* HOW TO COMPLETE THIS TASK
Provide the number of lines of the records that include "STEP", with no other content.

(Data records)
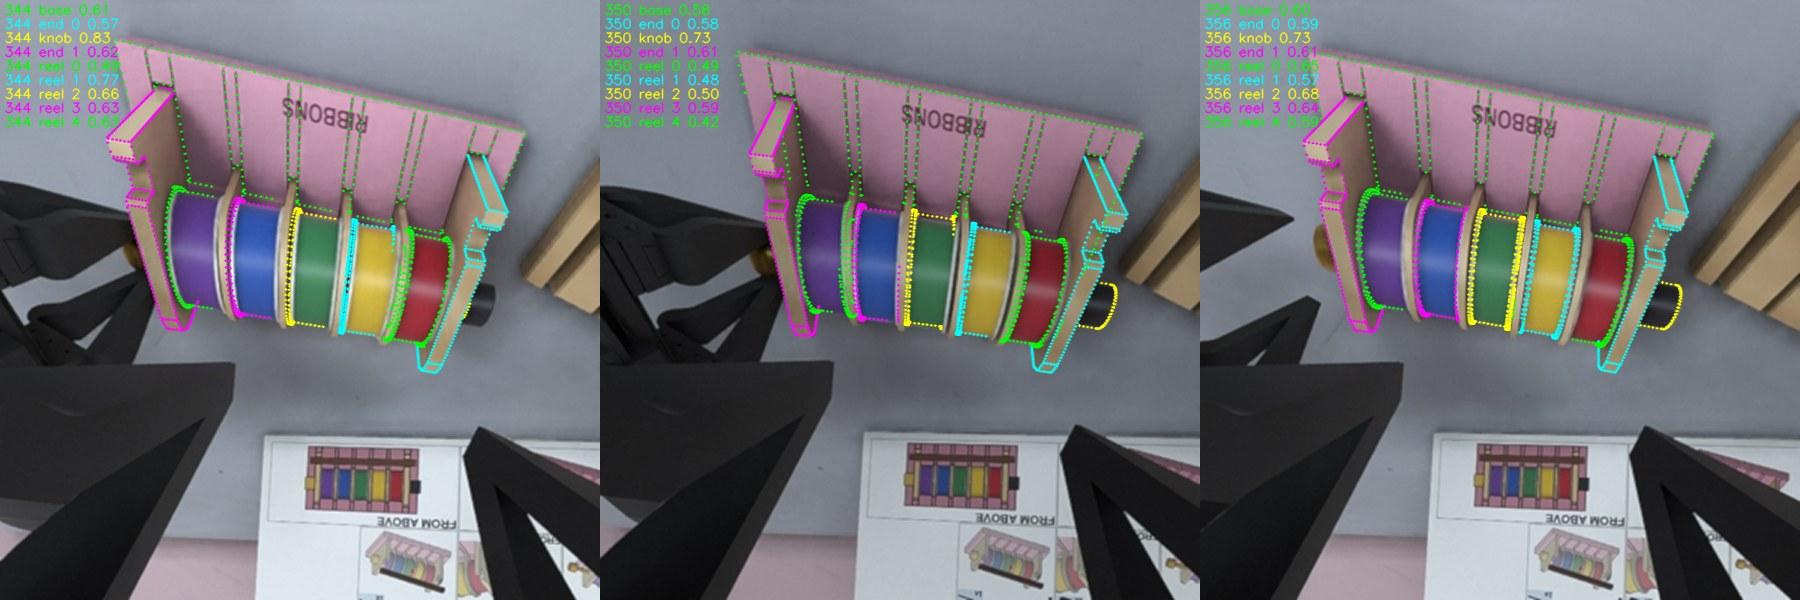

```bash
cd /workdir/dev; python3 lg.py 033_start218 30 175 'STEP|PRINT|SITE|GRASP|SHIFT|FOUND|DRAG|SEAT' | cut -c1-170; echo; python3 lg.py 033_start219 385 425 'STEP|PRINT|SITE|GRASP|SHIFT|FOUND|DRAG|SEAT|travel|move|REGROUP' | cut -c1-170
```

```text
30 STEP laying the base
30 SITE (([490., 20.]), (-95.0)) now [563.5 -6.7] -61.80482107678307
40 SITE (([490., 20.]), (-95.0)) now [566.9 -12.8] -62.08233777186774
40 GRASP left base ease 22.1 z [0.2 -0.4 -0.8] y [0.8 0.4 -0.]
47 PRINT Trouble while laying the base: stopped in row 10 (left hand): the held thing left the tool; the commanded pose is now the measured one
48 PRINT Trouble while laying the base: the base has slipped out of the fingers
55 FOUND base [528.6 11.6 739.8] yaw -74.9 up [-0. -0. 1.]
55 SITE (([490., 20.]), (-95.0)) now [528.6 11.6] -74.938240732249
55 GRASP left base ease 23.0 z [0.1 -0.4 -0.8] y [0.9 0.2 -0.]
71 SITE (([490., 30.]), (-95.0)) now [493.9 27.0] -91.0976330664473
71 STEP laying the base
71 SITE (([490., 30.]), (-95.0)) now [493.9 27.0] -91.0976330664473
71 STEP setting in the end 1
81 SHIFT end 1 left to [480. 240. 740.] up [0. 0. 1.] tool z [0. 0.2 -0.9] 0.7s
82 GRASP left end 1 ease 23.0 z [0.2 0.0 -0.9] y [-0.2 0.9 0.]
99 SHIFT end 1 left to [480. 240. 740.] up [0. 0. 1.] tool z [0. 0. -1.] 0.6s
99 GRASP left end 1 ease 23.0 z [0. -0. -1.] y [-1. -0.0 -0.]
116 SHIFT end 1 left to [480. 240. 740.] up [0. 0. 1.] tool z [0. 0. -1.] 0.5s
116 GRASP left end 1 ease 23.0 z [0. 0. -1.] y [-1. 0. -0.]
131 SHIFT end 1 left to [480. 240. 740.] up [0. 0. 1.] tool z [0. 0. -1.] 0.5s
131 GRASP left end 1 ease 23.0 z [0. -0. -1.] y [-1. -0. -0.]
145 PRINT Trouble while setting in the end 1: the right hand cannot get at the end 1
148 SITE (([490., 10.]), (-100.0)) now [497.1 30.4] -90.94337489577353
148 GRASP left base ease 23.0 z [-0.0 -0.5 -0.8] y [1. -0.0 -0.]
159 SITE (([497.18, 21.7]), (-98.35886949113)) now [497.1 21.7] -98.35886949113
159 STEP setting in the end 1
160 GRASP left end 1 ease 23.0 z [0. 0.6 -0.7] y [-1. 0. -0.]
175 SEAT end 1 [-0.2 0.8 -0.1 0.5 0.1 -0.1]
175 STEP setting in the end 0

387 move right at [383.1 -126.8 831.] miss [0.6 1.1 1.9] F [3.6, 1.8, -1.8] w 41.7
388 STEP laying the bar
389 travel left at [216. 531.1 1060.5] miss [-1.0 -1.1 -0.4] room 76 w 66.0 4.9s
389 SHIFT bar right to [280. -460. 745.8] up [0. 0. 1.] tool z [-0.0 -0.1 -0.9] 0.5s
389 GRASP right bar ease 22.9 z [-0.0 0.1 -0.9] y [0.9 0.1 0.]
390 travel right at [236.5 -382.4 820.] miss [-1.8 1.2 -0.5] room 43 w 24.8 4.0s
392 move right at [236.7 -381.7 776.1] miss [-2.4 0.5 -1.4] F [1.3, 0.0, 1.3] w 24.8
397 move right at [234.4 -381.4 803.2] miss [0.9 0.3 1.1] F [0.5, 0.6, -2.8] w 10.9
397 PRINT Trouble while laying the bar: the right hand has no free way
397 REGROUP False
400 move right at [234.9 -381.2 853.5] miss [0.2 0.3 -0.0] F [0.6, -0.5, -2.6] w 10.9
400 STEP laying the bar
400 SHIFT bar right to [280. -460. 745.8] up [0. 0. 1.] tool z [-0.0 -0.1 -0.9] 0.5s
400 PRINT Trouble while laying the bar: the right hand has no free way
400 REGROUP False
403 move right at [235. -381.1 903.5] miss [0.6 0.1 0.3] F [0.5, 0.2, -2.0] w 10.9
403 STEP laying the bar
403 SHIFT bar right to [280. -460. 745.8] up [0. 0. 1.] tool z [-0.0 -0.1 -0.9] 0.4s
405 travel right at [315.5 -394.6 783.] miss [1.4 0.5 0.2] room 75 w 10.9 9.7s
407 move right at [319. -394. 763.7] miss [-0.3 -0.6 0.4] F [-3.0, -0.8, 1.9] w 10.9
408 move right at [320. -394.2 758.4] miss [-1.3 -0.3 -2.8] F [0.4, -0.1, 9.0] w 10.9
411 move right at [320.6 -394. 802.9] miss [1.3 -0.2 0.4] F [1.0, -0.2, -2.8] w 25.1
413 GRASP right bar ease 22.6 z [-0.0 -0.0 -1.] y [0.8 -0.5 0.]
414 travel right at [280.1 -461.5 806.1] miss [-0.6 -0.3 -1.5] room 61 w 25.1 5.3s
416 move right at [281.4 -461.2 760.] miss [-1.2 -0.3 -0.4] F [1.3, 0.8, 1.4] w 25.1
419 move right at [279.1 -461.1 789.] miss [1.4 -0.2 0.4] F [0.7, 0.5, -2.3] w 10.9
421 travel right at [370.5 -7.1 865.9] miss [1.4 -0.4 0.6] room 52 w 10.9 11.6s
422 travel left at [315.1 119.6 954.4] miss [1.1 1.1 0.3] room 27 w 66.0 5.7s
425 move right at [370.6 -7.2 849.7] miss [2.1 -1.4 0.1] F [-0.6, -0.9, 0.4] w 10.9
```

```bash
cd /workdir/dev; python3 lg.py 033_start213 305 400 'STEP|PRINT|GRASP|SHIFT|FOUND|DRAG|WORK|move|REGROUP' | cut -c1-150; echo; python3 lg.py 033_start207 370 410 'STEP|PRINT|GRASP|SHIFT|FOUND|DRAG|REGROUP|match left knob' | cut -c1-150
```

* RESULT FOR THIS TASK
10